While the game sat for about two months unplayed and unplugged, I've probably put 40+ games on it in the past week, without any major issues outside of one - Rarely (5 games out of the 40+ I've played this week) when draining the ball down the middle, the machine would get into a weird state where the flippers would still work, but the pop bumpers would not pop, and nothing would score. It's like the machine knew the ball drained, but didn't want to start the end of ball bonus count. Every time I'd press the new game button it would go through the reset button, and start a new game like nothing happened.

Well, every time but one, as two days ago I drained the ball down the center, and nothing happened. I pressed the start button, and nothing. I powered off the machine, let it sit for a few minutes before I started it back up again, and had a dark playfield (backglass lights still lit up, tilt light illuminated, and pressing the button to start a new game didn't do anything. I powered it off, looked around inside for anything obvious, started it back up again, same result. I shut it off and ordered a multimeter.

This afternoon, I figured I'd start it up and have one more look at it. It was still stuck in 'tilt mode', but I pressed the start button, and a new game started. Well, almost a new game. It went through the full start sequence (reset the score to 0), but started me on ball 2. I played another five games (and a 4 player game) just to make sure all was good, and outside of one drained ball not starting the end of ball stuff, everything was flawless.

So, two questions:

Any idea what was stopping me from starting a new game?
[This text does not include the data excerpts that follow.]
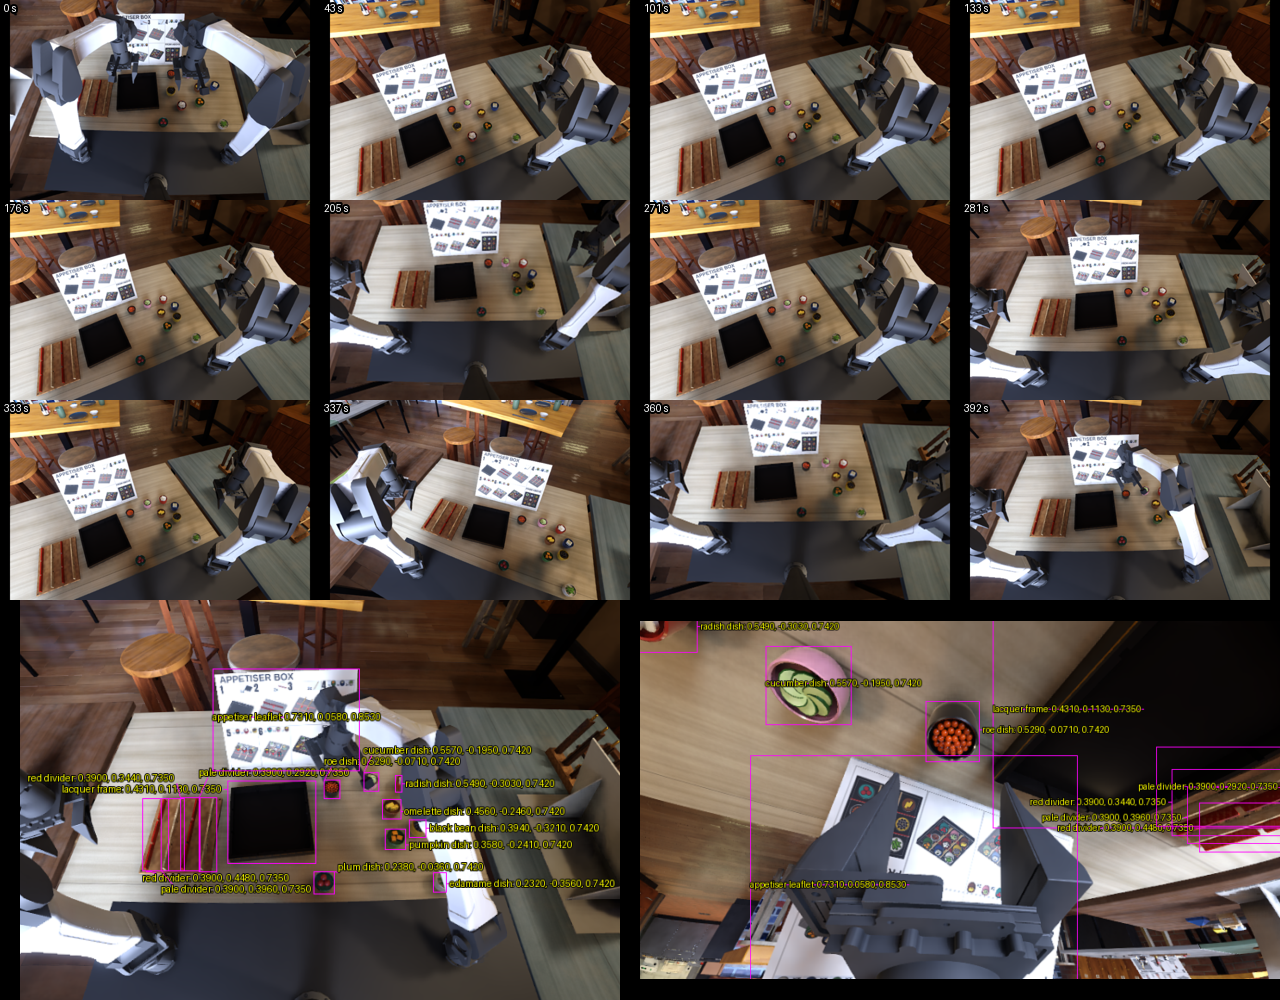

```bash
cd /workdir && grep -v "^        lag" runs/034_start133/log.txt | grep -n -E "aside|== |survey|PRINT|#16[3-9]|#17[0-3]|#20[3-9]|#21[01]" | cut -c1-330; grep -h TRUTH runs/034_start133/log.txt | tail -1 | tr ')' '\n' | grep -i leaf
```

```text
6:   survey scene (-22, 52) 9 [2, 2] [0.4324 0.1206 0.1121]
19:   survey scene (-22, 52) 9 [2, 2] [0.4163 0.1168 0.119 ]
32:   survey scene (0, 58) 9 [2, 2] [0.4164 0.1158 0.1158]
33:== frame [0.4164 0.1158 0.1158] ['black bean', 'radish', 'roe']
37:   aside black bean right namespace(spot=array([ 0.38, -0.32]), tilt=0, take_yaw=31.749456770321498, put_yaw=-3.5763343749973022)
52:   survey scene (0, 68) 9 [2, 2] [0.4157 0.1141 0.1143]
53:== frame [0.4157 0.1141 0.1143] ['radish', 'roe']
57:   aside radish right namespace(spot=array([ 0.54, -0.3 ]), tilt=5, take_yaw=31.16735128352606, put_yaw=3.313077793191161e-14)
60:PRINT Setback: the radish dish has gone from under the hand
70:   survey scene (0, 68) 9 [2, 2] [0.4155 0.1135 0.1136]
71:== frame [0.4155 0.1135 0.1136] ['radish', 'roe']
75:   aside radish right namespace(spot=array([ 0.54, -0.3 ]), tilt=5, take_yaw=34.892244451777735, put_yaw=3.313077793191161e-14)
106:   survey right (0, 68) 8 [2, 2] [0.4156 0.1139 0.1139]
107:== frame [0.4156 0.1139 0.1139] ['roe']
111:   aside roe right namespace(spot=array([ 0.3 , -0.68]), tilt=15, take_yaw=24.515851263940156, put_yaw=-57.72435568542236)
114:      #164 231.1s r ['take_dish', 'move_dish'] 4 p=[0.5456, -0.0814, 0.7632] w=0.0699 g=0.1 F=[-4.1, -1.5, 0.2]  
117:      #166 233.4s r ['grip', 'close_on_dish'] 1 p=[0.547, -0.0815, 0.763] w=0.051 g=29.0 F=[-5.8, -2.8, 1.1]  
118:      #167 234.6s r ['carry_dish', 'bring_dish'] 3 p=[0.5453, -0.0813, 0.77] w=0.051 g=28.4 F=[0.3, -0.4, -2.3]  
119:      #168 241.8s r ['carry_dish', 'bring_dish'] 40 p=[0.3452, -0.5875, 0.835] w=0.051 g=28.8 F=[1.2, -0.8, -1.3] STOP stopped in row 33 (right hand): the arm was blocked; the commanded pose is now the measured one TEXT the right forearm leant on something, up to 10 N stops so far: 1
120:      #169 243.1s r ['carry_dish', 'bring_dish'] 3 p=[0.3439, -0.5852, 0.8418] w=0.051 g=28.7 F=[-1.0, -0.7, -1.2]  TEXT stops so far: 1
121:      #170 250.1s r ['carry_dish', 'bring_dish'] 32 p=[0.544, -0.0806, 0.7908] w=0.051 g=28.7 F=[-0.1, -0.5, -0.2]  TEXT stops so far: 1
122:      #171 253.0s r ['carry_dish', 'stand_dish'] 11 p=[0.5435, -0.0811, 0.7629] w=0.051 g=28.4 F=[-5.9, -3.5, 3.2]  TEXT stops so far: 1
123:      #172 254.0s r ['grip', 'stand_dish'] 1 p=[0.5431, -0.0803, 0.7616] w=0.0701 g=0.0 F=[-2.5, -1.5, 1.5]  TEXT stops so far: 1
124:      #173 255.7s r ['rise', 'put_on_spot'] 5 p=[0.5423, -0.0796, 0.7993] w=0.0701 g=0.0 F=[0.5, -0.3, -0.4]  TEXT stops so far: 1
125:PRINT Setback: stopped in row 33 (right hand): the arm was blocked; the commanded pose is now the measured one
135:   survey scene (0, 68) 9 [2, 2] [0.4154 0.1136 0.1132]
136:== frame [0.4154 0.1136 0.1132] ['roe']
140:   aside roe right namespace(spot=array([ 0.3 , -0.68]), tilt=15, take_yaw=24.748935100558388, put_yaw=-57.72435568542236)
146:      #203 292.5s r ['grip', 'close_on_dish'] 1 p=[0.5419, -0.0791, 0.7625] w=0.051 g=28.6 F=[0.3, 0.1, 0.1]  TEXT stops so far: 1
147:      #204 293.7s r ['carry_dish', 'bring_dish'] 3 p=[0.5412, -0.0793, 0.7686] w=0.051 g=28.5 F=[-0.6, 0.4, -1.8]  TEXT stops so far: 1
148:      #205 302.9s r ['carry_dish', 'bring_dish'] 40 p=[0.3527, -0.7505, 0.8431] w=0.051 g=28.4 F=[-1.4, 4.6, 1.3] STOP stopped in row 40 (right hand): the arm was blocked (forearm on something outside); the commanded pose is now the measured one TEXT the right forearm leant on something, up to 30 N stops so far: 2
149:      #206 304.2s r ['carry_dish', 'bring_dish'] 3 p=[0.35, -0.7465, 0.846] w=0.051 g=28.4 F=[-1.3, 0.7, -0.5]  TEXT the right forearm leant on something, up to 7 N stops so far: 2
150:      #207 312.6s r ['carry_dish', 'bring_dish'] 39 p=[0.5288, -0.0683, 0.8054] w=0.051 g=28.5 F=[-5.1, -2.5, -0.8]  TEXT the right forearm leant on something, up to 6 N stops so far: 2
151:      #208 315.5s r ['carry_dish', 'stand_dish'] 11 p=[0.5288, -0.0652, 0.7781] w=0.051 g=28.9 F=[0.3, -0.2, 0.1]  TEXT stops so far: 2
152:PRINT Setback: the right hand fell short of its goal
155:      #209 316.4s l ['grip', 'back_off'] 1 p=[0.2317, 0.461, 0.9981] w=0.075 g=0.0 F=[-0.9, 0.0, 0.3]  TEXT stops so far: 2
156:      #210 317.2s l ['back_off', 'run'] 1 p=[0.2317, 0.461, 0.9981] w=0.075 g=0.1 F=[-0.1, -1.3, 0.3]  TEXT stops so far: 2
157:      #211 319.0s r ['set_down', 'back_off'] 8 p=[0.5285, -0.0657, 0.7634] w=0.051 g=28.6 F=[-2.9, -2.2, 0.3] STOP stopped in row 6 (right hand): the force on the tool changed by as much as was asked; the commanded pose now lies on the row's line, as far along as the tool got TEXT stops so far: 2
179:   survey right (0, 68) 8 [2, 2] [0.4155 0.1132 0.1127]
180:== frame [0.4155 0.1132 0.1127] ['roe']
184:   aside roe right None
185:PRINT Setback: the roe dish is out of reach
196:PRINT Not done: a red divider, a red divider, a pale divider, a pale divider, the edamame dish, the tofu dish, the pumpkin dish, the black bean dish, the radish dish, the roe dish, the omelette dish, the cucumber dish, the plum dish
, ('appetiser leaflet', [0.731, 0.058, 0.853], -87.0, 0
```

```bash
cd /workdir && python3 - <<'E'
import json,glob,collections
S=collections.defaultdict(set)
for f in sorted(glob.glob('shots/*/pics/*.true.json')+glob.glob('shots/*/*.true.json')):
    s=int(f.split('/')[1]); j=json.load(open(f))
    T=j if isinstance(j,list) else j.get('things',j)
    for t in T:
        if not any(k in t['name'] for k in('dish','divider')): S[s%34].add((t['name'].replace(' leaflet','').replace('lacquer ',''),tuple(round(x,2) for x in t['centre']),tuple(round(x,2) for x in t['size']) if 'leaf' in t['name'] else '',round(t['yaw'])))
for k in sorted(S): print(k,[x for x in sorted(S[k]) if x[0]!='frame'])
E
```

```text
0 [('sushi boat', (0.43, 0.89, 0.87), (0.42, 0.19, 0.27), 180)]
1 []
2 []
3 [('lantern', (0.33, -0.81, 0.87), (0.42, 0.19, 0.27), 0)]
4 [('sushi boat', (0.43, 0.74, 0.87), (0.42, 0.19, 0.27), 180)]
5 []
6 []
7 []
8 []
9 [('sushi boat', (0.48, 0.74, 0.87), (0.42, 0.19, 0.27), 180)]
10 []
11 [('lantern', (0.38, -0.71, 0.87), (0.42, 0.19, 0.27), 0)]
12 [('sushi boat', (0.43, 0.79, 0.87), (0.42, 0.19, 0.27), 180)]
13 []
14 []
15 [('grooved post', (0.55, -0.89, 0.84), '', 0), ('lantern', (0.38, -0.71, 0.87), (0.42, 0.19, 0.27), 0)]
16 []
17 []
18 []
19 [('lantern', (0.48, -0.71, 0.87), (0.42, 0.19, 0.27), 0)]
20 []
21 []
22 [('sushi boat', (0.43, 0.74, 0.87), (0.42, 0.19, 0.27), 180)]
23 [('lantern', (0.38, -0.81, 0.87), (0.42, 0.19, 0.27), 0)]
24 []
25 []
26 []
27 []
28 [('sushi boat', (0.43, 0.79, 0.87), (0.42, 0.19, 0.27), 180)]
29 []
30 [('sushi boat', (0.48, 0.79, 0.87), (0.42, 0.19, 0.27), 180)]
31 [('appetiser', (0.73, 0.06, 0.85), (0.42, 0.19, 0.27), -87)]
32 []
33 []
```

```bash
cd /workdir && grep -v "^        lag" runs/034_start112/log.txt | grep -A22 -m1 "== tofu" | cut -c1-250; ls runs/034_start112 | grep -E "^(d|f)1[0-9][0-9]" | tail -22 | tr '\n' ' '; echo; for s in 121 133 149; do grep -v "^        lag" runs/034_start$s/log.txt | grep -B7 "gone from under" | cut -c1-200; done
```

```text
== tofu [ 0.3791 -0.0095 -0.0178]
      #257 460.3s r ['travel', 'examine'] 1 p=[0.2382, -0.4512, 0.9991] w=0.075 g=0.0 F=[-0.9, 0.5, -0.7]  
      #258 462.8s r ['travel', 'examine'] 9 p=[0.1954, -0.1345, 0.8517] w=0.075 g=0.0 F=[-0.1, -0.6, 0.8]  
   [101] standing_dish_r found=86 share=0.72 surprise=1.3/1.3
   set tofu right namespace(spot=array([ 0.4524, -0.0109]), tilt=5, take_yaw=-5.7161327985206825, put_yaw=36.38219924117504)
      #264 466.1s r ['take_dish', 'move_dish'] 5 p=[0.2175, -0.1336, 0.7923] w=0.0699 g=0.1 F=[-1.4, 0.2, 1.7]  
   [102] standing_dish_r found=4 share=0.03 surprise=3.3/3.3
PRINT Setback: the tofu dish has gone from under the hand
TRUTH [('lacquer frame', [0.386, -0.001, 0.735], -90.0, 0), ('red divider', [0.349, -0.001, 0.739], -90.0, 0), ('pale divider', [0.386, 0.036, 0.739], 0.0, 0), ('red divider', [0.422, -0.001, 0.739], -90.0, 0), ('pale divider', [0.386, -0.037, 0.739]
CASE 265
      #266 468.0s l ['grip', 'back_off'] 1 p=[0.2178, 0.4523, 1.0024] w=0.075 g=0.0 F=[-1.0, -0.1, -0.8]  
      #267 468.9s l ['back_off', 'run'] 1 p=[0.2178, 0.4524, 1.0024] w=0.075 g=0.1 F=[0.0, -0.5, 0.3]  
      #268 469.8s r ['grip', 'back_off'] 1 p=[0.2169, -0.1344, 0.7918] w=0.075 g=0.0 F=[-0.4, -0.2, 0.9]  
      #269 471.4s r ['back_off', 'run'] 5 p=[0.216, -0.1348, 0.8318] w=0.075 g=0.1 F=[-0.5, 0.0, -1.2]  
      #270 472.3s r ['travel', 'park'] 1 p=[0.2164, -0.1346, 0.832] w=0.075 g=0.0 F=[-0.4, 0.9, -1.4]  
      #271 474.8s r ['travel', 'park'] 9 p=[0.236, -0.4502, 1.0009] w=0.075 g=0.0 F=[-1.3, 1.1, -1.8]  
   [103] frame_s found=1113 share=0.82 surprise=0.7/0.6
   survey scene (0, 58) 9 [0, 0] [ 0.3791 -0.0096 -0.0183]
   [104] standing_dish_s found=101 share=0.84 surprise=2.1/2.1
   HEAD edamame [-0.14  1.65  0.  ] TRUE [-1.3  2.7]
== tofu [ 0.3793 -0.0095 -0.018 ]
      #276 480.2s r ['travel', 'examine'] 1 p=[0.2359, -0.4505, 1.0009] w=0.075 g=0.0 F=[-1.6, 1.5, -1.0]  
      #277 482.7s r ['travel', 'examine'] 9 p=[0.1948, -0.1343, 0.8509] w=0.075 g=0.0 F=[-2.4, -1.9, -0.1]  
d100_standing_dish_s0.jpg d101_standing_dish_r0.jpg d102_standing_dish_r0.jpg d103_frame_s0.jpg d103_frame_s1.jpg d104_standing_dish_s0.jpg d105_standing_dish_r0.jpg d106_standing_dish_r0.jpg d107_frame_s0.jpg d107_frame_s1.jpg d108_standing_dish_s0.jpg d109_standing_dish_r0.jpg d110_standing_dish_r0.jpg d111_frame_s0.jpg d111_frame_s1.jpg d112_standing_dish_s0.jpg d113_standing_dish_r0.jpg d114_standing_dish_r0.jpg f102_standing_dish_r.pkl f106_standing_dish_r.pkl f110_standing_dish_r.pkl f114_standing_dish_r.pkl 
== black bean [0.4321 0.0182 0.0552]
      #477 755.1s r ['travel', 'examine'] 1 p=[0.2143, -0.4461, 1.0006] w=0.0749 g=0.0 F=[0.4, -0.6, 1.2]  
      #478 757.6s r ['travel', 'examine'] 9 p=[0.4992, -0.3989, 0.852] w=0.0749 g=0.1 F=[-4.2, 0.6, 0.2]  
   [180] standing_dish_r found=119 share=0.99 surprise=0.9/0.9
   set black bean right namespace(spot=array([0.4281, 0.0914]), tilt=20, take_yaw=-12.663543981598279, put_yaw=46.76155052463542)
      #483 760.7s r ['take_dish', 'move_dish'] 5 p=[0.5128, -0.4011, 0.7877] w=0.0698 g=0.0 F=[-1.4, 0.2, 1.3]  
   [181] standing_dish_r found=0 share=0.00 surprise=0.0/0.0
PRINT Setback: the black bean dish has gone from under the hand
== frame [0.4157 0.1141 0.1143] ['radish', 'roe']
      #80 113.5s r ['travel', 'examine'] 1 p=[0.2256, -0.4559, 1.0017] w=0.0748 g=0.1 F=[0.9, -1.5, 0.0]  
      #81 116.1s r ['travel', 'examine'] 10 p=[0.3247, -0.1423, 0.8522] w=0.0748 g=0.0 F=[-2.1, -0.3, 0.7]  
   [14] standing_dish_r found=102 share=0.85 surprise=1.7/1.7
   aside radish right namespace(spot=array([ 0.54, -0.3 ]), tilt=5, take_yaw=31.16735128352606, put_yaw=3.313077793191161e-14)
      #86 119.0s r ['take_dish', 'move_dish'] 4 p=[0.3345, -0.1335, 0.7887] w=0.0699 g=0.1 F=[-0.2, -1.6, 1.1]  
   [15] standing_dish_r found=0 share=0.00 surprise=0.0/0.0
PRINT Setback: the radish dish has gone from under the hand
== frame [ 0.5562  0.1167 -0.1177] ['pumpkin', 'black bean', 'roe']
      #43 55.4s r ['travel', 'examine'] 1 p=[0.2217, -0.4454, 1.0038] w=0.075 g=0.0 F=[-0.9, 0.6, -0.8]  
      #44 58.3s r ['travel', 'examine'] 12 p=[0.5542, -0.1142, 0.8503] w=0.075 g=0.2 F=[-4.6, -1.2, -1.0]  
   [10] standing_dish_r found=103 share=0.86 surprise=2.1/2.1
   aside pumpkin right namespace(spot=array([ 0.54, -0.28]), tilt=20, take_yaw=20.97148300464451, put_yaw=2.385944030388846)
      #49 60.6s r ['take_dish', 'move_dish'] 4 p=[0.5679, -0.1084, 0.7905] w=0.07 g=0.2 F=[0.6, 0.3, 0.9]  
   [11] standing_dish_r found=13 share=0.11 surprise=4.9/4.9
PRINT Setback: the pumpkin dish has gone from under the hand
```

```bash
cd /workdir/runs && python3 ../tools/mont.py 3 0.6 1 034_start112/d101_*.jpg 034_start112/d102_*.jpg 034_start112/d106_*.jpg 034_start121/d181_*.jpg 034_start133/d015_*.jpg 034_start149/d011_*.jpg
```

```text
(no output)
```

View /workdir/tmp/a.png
What should I be doing to try to solve the rare occurrence of a drained ball not starting the end of ball sequence? I've started recording my games to see if there's a common scenario (I almost suspect it happens when I hit a drop target and drain down the middle), but I haven't figured it out yet.

=====

Name of game, manufacturer and year: Target Alpha / Gottlieb / 1976

Did it ever work in your Possession?: Yes, owned since May

Where did the game come from?: Arcade, shopped before delivery

Have needed MODS been done?: Not aware of any. None needed?

Are any aftermarket boards installed?: No

What was the last service you performed?: None while in my posession

Battery Corrosion: No battery?

LED or Incandescent lighting?: Incandescnent

Blown fuses: Visual check appears good

Smell: Old wood smell

Obvious Past Work Performed: Shopped before delivery. Game set to free play by an extra wire somewhere, but I forget exactly how it was done.
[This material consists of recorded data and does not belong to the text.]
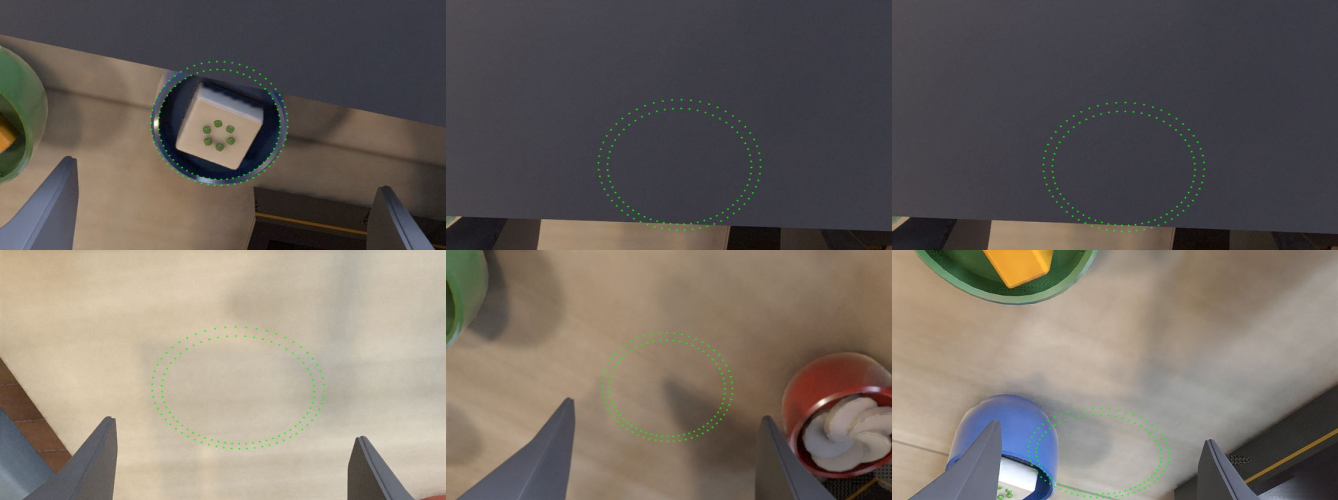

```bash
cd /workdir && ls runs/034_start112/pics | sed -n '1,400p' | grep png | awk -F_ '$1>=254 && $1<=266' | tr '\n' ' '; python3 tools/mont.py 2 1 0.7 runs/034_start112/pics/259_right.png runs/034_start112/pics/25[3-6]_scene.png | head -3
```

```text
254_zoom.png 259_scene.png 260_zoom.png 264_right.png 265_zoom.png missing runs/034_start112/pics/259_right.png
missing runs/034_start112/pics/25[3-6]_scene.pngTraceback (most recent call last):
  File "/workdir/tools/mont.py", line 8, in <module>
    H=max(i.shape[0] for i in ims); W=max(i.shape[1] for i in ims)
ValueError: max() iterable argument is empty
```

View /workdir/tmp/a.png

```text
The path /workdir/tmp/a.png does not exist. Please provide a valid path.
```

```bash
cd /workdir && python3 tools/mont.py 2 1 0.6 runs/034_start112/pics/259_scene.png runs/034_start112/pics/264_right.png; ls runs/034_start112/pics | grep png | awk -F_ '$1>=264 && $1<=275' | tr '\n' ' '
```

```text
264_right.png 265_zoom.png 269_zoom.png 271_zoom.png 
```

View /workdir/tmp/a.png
Do you have a Volt Meter?: No

Can you solder?: It's been a while, probably can

Location: Twin Cities, MN

#2 3 years ago

I see that you bought the game in May, when it was summer. These sorts of things can happen to EMs in northern climates when winter rolls around. The humidity plummets, which makes the switch stacks contract. This can affect the reliability of their make/break action. This is why it is important to make sure all switch stacks are screwed down tightly before making any adjustments. If they are not tight enough, the adjustments will go out of alignment when the climate shifts.

When the ball drains and no bonus happens, it sounds like your “Bonus Score Control Relay” might not be energizing. It is closely tied in with the circuit for the O relay, which is what sends the ball into the shooter lane. It sounds like this is happening when you successfully start a new game, so that rules out some of the contacts in their shared circuit as culprits in this problem.
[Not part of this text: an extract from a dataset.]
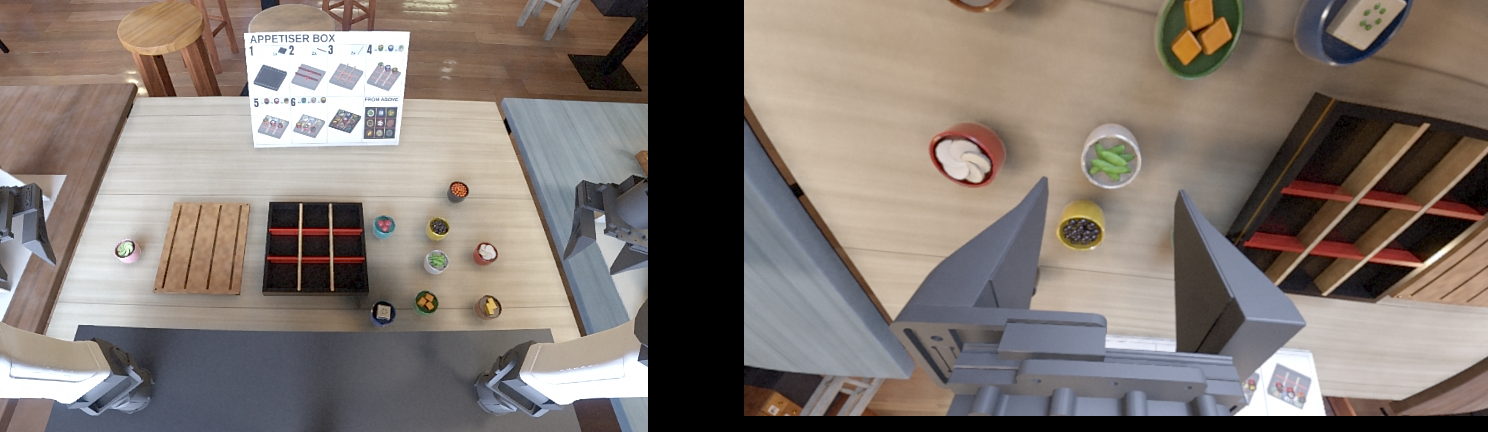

If I had to venture a guess, the make/break switch on the DX relay and the make/break switch on the 15th position for the bonus unit might be the problem. You can see these two switches annotated in red below. The yellow line is the complete circuit for how the G relay initially gets energized.

G Relay Circuit (resized).pngG Relay Circuit (resized).png
#3 3 years ago

Thanks for the info. Once my multimeter arrives I'll take a look at that area and see what I can find

#4 3 years ago
Quoted from BadgeringBadger:

Thanks for the info. Once my multimeter arrives I'll take a look at that area and see what I can find

In a prior post, someone recommended to me a "lightbulb tester" to debug stuff on EM's... not a tester for lightbulbs, but a tester made of lightbulbs. Rig up something that can handle about 30v, and it's a great tool for tracking down problems, especially intermittent ones.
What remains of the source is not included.